= Paul R. Jones =

American activist (1928–2010)

Paul Raymond Jones (June 1, 1928 – January 26, 2010) was an American collector of African American art.

Jones, one of five children of Will and Ella Jones, grew up in Muscoda, a Tennessee Coal, Iron and Railroad Company mining camp near Bessemer, Alabama. After his mother formed a favorable impression of Northern schools while visiting the 1939 New York World's Fair, he was sent off to continue his education there. He returned to Alabama during high school and attended Alabama State University on scholarship. He was elected president of his freshman class and played on the Bulldogs football team. After two years he decided to pursue the study of law. He transferred to Howard University in Washington D. C. to complete his undergraduate studies. His application to the University of Alabama Law School in 1949 was officially discouraged on the basis of race. He completed a year of graduate work at Howard before returning to Bessemer.
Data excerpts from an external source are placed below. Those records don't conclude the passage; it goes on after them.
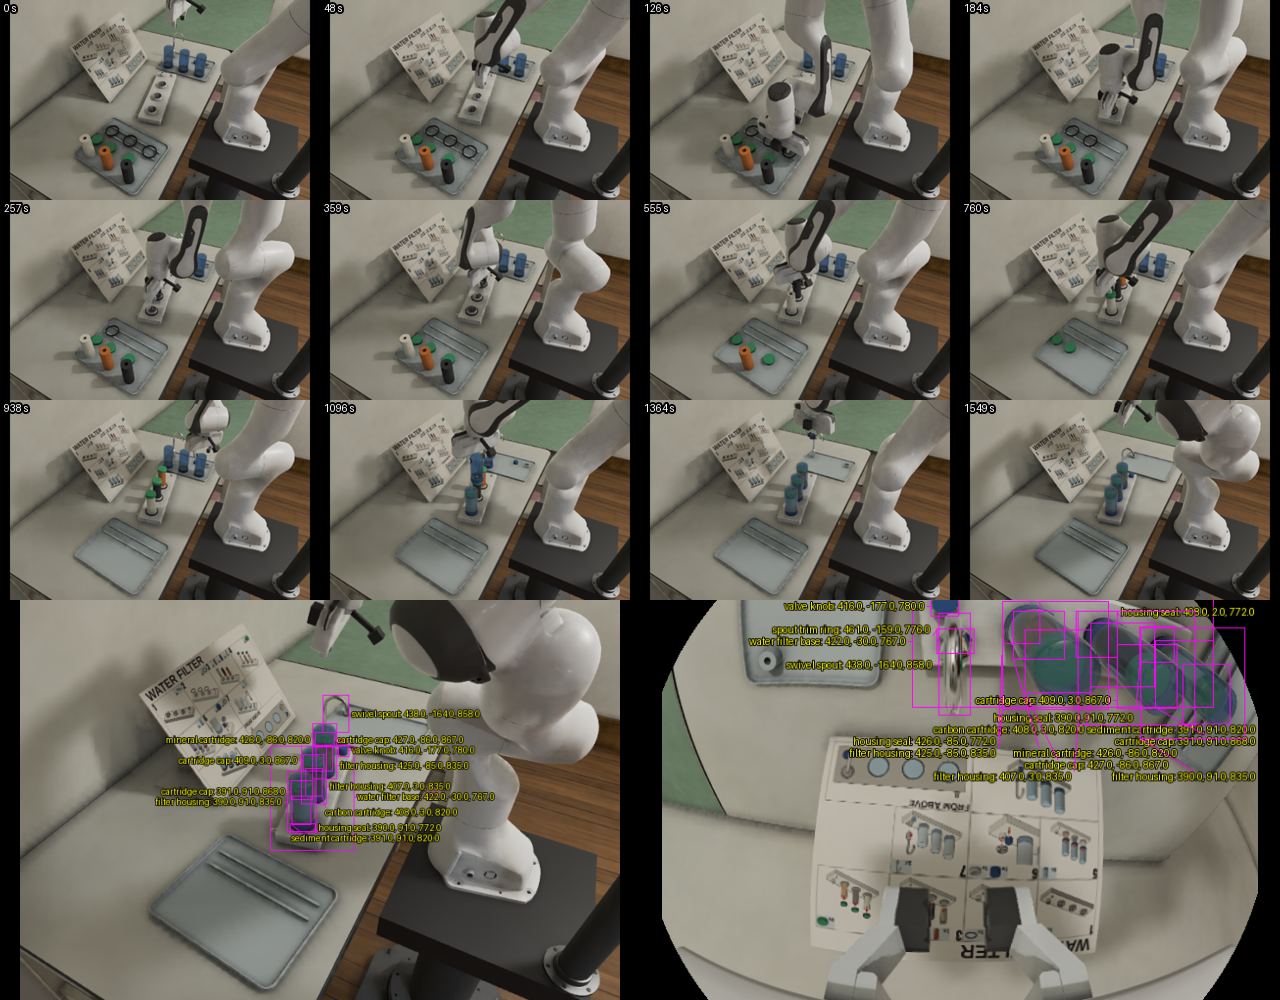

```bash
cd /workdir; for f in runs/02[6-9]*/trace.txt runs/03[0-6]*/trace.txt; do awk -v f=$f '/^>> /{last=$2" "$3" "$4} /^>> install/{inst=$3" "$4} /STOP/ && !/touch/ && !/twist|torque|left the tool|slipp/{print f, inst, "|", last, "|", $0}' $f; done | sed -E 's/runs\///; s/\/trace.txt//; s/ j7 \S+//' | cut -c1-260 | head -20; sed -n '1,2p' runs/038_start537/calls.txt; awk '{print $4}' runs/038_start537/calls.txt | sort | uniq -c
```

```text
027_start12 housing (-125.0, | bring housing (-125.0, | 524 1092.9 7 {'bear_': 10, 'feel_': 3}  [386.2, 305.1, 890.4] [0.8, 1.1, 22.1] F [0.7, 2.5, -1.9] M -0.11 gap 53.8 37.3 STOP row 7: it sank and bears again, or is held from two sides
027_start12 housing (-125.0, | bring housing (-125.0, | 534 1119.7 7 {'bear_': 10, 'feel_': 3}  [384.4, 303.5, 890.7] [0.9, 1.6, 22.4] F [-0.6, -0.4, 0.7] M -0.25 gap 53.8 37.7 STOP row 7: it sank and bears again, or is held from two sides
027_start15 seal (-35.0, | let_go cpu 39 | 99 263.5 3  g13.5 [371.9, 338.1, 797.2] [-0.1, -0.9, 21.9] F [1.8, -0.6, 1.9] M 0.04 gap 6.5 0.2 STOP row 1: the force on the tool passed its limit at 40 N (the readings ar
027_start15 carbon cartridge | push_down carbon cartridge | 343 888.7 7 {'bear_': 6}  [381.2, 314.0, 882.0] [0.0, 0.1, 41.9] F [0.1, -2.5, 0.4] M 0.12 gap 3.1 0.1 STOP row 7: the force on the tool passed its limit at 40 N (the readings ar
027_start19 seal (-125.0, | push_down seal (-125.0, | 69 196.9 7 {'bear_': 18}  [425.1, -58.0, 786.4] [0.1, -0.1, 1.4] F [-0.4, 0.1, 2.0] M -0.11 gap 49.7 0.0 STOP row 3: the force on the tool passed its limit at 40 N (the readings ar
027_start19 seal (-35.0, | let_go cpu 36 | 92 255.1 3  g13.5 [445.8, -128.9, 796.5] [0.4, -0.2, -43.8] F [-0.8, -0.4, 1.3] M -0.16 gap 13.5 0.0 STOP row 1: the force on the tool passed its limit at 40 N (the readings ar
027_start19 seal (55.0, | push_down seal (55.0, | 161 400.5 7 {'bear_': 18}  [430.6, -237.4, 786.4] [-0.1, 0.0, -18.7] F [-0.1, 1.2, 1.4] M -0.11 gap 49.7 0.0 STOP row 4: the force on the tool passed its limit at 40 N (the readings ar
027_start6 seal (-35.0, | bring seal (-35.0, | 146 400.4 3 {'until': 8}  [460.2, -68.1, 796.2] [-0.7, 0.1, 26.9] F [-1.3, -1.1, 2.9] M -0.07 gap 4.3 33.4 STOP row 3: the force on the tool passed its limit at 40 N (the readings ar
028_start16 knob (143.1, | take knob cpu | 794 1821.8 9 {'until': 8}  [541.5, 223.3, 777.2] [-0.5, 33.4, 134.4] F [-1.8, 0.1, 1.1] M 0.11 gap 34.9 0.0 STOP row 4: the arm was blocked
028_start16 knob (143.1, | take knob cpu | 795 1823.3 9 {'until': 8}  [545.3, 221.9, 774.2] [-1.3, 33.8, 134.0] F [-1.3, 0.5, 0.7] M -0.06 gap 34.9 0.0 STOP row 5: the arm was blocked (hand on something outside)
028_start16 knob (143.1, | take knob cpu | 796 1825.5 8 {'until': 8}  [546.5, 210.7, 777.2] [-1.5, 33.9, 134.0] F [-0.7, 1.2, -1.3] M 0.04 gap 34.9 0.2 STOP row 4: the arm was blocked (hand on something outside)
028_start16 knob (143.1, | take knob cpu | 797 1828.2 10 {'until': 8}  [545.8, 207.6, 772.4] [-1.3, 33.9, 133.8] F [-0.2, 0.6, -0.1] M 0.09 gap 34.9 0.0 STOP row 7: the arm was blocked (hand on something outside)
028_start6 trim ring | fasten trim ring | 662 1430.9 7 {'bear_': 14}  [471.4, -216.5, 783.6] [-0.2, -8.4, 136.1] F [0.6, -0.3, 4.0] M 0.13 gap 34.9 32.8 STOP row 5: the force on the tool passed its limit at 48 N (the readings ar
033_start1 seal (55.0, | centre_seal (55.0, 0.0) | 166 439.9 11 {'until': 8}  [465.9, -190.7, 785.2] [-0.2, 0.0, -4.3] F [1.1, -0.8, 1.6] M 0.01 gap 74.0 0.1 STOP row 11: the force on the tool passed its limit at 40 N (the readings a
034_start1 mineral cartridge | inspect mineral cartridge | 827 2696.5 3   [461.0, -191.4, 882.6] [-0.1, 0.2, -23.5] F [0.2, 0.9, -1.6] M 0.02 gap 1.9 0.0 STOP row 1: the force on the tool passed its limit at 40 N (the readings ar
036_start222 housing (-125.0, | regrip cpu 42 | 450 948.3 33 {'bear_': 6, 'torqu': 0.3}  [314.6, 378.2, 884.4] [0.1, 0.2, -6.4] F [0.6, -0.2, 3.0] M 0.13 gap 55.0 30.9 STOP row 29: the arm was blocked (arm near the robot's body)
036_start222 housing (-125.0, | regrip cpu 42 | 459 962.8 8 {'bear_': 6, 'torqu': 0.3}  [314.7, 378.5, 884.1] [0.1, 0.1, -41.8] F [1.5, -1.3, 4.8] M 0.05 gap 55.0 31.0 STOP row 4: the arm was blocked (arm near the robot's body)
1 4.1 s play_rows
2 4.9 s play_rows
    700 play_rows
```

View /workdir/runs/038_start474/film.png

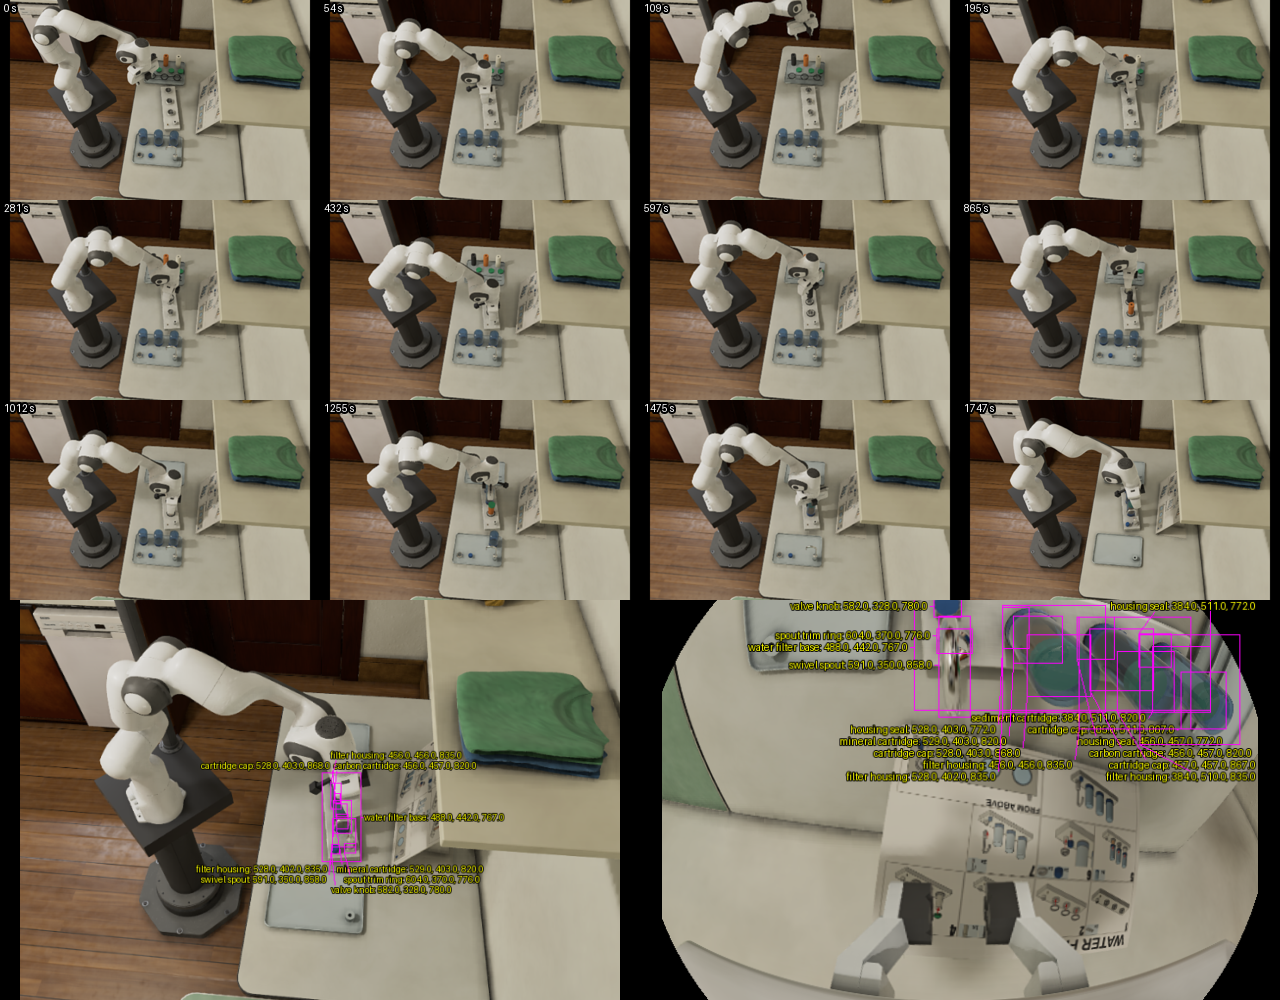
In the 1960s, Jones was part of the "Birmingham Interracial Committee" of the "Jefferson County Coordinating Council for Social Forces" and later worked for the United States Department of Justice on Civil Rights issues and later the Department of Housing and Urban Development, where he was recognized for his work on the Model Cities Program. He also served as deputy director of the Peace Corps in Thailand.

In the early 1960s, Jones was inspired by the annual African-American art shows organized by Hale Woodruff at Atlanta University. He began collecting works by African-American artists, often befriending the younger artists from whom he purchased works. He hosted receptions at his home to encourage colleagues to purchase art and put pressure on galleries and museums to recognize African-American artwork.

Jones eventually amassed an important collection with over 2,000 pieces. A selection of his collection made its public debut in a 1993 exhibition at the University of Delaware. In 2001 Jones donated hundreds of the more valuable works to that University with several stipulations for how the school should leverage it to provide more opportunities for black students and art professionals. In 2008 he donated most of his remaining collection, 1,700 works, to the University of Alabama.

Jones, who lived in Atlanta, died in January 2010. He was survived by a son.